Business Monitor International

The state of the Hungarian economy was expected to be a key issue in assessing the country’s security and socio-political stability in 2009. Hungary, already heavily indebted, was hard hit by the global financial crisis in October 2008. Faced by a run on the forint, the Hungarian Central Bank sharply raised interest rates (by 300 basis points to 11.5%), intensifying a lack of liquidity throughout the economy. The International Monetary Fund (IMF) and the European Union assembled an emergency financial rescue package worth US$25.1bn. A number of analysts were forecasting a recession in 2009, with the government itself predicting that GDP would contract by 1% and others projecting a larger fall. BMI is projecting a 0.8% GDP contraction. This would make Hungary the worst performing Central & Eastern European economy in 2009, as most of its neighbours were expected to continue growing, although at a slower rate than in 2008. The minority government under Prime Minister Ferenc Gyurcsany was able to get a new budget and tax laws through parliament but was expected to face a range of pressures to increase spending along with protests from trade unions over job losses. The government’s approval rating had dropped to only 20% in November 2008 but Fidesz, the main opposition party, was not faring much better, with an approval rating of 29%. The budget committed the administration to cutting the fiscal deficit from 3.4% of GDP in 2008 to 2.6% in 2009 but in December under pressure from organised labour the administration said it would pay an extra HUF112bn (US$540.2mn) in 2009 as part of a wage offset plan to compensate workers for losing an extra month’s pay as one of the conditions attached to the IMF rescue package. Analysts were concerned that more concessions would be made as the 2010 parliamentary elections approached.

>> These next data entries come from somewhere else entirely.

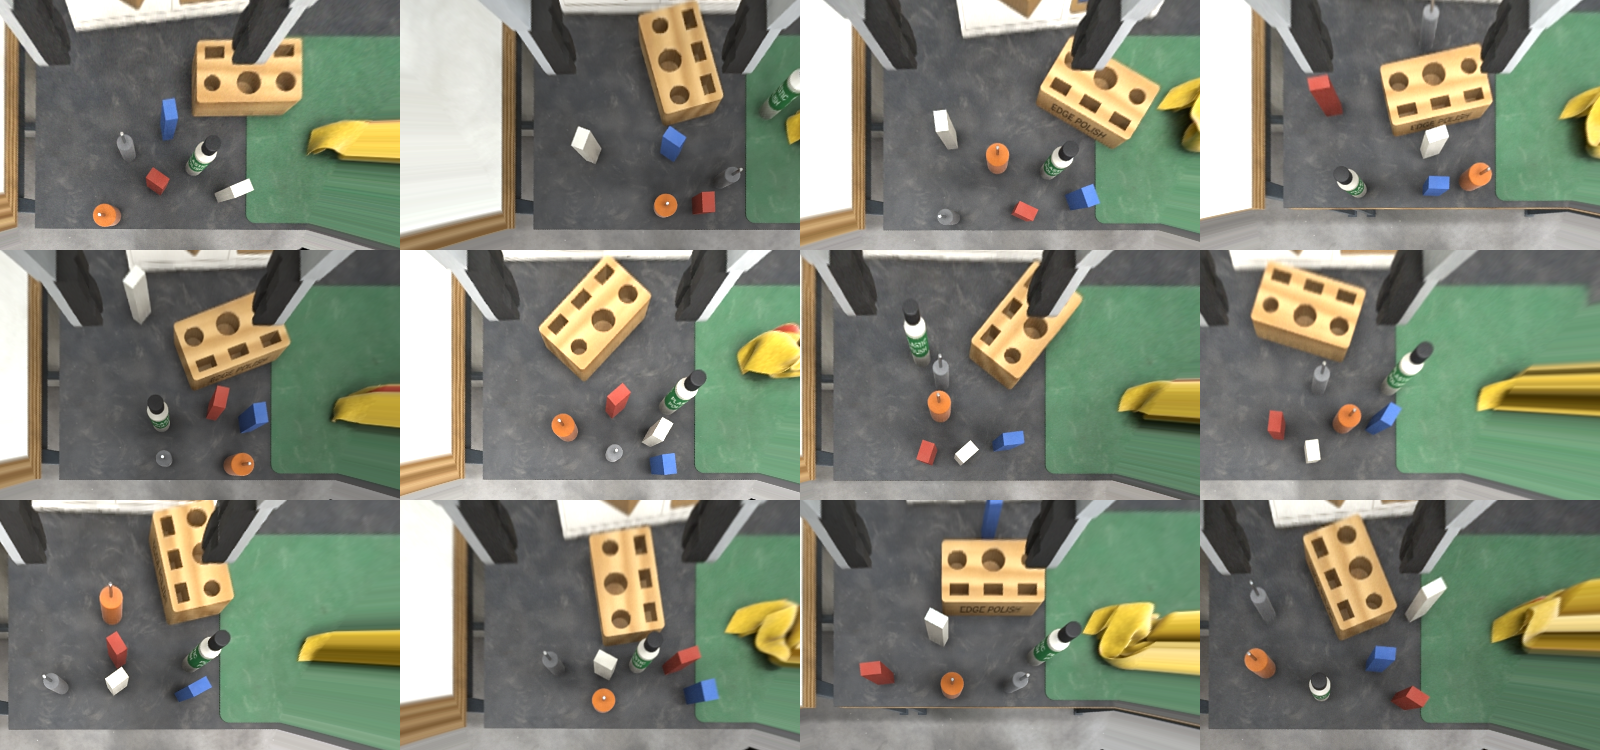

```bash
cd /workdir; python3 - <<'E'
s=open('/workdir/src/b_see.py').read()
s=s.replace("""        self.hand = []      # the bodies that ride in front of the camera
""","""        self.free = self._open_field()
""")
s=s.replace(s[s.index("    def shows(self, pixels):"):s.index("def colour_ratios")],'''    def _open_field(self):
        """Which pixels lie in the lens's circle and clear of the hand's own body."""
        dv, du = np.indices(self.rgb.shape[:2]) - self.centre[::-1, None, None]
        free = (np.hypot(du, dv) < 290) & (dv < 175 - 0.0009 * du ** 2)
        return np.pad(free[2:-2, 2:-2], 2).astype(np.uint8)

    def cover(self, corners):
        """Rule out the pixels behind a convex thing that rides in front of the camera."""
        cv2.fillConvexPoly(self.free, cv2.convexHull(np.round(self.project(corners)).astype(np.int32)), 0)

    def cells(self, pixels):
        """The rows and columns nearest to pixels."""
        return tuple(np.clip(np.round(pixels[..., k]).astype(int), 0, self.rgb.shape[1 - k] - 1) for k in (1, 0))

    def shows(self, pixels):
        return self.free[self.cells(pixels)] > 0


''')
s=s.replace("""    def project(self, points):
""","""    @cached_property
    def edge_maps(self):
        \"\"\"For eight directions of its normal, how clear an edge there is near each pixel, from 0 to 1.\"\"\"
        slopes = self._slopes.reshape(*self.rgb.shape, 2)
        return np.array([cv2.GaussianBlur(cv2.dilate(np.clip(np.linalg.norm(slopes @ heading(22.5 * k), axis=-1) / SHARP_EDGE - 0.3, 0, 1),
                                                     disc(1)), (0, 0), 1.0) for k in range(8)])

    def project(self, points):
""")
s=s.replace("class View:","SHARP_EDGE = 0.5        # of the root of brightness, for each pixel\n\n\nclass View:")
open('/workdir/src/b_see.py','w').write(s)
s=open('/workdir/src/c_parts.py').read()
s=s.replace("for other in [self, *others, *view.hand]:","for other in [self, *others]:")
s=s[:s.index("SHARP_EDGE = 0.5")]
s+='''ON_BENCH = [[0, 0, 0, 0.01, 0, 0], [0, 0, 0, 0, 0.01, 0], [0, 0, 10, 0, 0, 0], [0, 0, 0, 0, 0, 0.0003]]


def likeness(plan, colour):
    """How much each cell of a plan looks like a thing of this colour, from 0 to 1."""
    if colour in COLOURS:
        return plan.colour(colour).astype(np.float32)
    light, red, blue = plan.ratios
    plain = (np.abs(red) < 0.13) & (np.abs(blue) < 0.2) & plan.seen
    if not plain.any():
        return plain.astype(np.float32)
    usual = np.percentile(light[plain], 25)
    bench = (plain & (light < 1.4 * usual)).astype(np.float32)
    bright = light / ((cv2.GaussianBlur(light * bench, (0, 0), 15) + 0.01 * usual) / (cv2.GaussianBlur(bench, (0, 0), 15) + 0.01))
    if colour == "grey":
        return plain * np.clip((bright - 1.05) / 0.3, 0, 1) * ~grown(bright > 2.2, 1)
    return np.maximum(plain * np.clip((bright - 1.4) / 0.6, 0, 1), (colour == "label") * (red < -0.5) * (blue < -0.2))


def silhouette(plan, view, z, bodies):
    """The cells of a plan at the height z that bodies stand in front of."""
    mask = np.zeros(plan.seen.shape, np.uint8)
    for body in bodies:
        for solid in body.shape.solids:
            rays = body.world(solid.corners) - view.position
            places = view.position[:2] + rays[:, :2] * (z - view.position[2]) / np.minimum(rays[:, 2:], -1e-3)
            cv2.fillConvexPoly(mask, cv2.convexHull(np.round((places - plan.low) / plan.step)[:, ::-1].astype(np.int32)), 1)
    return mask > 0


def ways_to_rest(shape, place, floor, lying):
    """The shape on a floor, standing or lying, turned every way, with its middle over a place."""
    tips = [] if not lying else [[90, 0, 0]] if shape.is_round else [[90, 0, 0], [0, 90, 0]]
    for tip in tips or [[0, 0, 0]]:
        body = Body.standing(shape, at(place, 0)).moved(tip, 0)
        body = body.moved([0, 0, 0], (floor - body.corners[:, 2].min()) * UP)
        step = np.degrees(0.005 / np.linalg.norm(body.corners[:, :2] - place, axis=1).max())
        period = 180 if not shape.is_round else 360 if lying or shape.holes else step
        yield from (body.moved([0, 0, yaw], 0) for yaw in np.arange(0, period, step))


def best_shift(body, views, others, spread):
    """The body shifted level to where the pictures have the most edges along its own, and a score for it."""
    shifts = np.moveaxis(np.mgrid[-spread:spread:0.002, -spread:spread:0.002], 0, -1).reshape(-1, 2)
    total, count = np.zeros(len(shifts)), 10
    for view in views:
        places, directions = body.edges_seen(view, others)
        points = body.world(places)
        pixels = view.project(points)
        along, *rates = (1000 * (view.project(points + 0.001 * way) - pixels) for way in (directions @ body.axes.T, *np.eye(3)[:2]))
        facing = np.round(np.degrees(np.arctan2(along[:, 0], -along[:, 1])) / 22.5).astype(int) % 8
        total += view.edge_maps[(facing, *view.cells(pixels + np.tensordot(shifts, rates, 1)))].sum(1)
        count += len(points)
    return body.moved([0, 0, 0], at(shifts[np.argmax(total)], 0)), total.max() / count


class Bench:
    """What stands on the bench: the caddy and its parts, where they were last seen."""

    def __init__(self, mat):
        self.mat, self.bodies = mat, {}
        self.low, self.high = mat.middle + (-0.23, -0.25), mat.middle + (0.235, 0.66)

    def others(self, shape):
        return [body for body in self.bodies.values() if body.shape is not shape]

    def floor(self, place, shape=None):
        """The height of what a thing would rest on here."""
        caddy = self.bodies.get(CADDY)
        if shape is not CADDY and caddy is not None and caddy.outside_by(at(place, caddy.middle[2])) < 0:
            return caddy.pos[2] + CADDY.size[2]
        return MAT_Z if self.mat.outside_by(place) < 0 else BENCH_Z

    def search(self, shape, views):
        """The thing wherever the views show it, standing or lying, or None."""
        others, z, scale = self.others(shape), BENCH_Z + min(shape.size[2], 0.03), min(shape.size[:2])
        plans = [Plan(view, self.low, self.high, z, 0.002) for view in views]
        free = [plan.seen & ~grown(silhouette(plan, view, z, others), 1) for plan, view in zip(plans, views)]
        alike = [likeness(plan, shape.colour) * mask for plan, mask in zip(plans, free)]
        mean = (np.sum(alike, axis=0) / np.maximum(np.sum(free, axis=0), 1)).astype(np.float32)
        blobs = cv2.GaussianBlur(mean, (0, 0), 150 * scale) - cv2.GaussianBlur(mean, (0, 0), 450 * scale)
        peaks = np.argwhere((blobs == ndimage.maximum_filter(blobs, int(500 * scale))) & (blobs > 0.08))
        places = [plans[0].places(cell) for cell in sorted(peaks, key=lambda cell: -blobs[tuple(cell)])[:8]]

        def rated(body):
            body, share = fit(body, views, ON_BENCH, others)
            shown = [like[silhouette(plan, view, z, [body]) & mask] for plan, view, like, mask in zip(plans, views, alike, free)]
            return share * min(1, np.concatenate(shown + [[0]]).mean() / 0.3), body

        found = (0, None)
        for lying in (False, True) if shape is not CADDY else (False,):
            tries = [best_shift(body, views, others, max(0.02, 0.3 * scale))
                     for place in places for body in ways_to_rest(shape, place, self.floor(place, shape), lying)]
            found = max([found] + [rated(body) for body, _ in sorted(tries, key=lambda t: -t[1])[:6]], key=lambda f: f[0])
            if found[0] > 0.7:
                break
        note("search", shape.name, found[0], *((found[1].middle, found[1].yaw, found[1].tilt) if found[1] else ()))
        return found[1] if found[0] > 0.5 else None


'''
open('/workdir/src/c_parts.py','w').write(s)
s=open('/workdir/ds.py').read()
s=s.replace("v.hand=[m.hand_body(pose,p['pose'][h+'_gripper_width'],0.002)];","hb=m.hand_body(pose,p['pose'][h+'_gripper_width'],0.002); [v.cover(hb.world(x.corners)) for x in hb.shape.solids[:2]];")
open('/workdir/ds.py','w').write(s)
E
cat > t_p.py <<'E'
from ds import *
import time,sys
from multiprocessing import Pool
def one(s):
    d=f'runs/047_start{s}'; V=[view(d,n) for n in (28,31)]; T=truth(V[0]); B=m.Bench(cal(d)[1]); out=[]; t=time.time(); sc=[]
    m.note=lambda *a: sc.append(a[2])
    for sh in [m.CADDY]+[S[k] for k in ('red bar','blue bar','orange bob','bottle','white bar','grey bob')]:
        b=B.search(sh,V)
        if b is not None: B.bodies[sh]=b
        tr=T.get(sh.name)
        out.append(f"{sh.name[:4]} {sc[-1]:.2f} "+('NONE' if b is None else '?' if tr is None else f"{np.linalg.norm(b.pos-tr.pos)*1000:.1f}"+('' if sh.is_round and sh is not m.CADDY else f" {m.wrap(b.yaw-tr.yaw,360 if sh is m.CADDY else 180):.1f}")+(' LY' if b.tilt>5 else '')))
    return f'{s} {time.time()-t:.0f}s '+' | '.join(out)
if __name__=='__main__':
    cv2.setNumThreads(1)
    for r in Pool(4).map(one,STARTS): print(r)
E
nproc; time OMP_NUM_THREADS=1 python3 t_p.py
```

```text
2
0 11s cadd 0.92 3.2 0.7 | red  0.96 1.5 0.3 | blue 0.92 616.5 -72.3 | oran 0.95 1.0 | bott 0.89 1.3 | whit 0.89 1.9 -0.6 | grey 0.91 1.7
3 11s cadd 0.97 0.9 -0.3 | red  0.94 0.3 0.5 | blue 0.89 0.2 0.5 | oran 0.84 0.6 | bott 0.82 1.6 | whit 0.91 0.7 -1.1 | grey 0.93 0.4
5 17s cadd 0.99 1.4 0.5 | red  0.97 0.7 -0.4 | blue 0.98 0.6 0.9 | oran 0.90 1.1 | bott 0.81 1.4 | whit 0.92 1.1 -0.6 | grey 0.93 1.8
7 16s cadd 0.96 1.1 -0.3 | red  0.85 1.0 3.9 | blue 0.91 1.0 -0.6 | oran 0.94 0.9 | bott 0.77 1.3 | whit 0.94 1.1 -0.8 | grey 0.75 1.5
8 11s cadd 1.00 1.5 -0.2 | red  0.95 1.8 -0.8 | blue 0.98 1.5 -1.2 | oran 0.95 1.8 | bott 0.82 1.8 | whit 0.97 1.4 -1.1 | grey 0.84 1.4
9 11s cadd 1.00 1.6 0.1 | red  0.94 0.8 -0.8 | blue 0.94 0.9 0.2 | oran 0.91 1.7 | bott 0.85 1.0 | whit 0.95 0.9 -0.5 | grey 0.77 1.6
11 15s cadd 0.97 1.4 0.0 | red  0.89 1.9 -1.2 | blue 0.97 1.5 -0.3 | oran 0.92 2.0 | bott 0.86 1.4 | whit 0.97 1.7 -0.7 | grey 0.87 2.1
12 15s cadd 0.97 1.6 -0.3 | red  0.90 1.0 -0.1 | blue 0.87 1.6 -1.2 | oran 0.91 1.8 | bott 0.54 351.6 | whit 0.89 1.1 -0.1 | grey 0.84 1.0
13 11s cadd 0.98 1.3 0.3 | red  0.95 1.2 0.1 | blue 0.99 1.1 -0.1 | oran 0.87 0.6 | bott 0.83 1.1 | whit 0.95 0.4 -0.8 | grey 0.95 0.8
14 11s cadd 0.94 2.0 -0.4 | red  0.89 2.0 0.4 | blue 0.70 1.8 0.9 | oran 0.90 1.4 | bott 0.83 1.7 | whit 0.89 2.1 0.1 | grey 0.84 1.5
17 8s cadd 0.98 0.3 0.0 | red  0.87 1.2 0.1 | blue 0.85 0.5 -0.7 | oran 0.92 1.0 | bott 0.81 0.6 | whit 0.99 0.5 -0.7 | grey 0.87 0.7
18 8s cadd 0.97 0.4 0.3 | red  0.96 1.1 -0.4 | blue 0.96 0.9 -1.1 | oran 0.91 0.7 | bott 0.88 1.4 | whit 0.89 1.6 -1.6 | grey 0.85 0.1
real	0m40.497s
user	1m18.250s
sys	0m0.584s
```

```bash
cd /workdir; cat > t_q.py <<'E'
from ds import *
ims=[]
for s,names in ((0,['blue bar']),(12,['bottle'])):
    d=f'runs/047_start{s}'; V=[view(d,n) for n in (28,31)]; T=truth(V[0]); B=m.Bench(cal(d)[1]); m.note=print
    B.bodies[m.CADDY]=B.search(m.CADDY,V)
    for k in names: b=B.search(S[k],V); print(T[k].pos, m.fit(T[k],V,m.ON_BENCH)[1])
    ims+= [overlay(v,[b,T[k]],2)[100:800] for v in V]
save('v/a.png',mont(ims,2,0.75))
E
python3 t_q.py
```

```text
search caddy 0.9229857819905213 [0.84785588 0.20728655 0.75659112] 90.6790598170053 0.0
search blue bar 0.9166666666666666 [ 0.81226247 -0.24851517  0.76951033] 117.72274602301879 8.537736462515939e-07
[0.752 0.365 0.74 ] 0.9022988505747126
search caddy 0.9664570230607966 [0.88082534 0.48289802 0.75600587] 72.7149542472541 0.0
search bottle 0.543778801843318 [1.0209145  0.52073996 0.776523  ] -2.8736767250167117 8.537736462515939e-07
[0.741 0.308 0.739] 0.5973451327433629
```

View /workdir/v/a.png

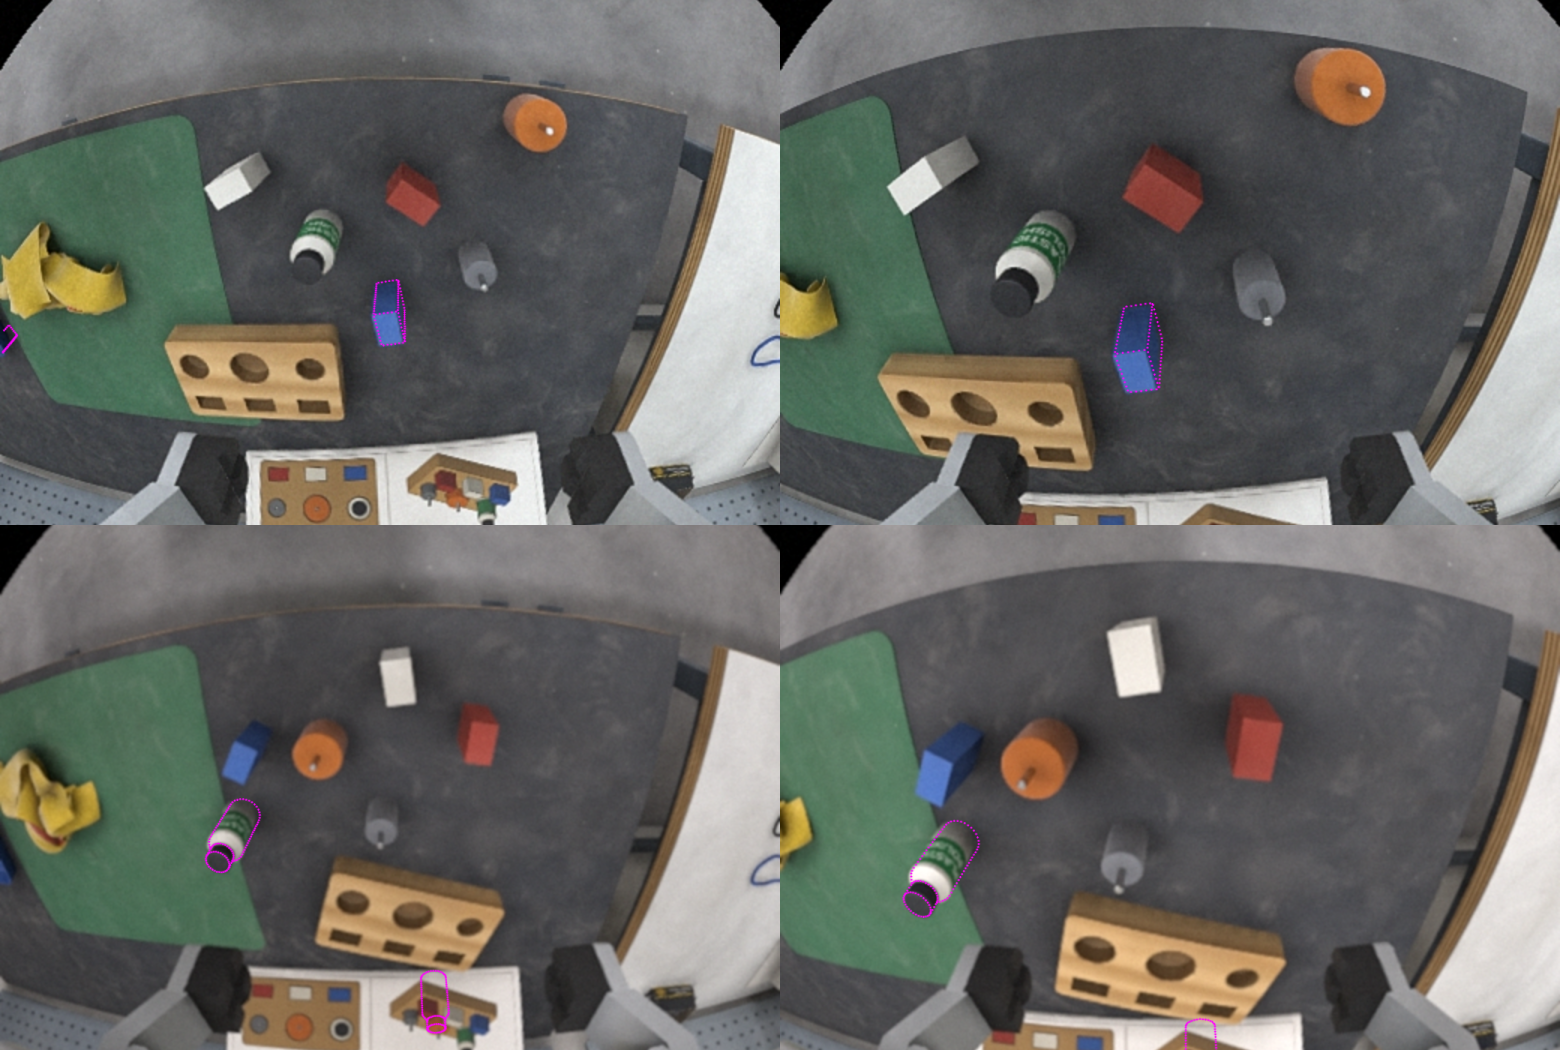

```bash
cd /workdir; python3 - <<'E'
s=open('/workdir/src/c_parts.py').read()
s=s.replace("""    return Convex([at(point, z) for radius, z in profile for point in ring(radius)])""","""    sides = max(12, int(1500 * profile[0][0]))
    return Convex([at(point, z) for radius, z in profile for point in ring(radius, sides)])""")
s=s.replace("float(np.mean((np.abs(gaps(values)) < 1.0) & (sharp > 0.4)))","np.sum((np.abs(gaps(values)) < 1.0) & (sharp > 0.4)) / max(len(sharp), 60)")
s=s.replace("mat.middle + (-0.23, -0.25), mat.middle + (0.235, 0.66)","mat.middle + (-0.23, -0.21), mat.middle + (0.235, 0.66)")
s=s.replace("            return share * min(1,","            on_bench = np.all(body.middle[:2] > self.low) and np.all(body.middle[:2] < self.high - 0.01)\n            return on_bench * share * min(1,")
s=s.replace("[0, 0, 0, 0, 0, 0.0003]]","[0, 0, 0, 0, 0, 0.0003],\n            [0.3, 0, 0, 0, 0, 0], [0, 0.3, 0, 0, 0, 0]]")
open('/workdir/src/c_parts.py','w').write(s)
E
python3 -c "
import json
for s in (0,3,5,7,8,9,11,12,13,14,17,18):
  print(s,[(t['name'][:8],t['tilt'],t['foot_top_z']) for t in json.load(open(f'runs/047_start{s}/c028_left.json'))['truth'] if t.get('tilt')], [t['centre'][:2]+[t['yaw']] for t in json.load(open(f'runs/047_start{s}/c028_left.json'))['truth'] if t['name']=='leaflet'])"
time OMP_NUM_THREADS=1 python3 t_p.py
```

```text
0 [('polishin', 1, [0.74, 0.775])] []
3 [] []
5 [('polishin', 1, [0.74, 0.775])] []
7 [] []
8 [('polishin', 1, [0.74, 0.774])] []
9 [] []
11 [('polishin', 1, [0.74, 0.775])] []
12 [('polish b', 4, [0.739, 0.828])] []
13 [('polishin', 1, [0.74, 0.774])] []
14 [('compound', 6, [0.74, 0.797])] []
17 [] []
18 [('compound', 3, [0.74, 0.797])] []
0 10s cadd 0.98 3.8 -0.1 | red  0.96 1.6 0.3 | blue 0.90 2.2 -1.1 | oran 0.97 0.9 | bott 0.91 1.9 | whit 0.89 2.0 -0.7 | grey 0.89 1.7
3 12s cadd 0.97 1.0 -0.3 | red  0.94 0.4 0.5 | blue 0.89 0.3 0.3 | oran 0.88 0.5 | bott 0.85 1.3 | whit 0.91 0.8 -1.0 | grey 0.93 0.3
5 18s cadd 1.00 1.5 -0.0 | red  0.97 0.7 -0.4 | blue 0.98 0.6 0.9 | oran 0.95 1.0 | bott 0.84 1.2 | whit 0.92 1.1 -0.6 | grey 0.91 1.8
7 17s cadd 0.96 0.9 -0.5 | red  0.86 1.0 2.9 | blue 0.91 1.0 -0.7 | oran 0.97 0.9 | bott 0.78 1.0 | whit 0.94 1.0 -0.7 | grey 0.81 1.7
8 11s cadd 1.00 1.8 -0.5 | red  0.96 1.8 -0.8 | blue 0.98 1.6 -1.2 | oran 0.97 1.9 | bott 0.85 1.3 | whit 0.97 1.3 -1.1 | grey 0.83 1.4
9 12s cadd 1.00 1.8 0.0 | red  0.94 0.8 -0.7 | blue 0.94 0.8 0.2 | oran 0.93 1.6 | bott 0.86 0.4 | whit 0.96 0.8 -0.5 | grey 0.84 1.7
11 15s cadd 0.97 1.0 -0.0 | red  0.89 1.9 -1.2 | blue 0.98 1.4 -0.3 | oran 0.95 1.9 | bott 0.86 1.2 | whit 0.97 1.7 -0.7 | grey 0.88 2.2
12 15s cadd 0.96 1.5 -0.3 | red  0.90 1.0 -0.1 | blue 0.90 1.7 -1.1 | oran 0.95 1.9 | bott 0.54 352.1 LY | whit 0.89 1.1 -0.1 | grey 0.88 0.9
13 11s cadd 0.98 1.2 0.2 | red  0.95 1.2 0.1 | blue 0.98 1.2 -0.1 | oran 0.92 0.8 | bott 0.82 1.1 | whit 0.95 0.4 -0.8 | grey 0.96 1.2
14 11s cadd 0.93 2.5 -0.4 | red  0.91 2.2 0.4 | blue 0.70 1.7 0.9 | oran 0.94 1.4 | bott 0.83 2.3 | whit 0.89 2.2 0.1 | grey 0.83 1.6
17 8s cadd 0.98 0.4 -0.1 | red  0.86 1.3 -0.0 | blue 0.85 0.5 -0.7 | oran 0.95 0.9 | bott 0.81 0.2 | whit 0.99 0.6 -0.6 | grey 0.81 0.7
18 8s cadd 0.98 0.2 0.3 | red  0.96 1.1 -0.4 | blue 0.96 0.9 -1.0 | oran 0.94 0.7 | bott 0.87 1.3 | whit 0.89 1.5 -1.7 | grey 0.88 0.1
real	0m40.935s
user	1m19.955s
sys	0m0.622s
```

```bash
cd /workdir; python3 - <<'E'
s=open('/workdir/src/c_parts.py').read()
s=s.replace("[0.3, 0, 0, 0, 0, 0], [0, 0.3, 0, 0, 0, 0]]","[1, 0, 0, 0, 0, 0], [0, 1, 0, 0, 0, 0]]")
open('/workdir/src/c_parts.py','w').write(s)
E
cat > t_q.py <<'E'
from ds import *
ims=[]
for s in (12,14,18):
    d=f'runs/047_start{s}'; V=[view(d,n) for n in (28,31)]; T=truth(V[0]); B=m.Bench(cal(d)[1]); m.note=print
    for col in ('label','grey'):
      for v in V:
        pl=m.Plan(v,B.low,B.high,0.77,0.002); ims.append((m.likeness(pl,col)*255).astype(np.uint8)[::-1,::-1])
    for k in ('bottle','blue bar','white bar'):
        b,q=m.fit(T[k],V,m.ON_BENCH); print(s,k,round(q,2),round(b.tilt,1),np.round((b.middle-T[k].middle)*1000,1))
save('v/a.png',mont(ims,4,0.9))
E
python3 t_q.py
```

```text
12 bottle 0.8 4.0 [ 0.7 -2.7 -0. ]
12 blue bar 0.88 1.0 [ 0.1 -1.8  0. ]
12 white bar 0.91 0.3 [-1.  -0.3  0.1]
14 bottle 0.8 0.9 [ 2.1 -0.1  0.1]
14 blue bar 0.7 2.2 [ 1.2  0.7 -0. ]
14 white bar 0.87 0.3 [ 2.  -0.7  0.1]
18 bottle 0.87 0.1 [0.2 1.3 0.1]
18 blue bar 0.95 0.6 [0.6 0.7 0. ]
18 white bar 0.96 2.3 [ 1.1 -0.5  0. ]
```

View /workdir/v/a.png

The impact of the domestic economic crisis should not be underestimated but the fact is that it has not had too much of a negative effect on the country’s defence and security fundamentals. It is true that the fiscal squeeze has affected spending in this area but Hungary enjoys a low level of security risk. The country has an implicit interest in the transition and developments in the Balkans, Ukraine and Russia. There are currently no major regional issues, although the security and human rights of Hungarian minorities in neighbouring countries remains a priority. Hungary pursues a policy of integration with regional and multilateral security organisations, achieving membership with the North Atlantic Treaty Organisation (NATO) and the EU and nurturing alliances with global powers. The risk of international terrorist attacks has been greatly reduced since the withdrawal of Hungarian troops from Iraq.

Hungary has one of the smallest defence industries of the Central and East European countries. In order to survive in the long run, defence companies will have to specialise further in niche capabilities and strengthen their role as suppliers for big international prime contractors. Hungary’s moves to modernise its defence forces and achieve full integration with NATO should create procurement opportunities in the coming years. Military expenditure has been drastically cut over the last decade, largely as a result of the strain on government finances from EU membership and the need to reduce the overall budget deficit but is expected to now increase in the long term as the armed forces modernise and acquire new technologies.

Recently, Hungary has been receiving heavy criticism from NATO for falling behind its commitments.

Hungary is pushing through painful domestic reforms with only limited popular opposition. Budapest is improving its relations with Europe and Russia – to the worry of some European analysts – and is extending its focus further away towards China and, of course, to the US. Threats to Hungary have reduced with its entry into NATO and the EU, furthering its military and political stability. Its armed forces are modernising to ensure NATO compatibility and its small defence industry has undergone significant transitions and emerged with an industry that looks very different but still has much to say for itself.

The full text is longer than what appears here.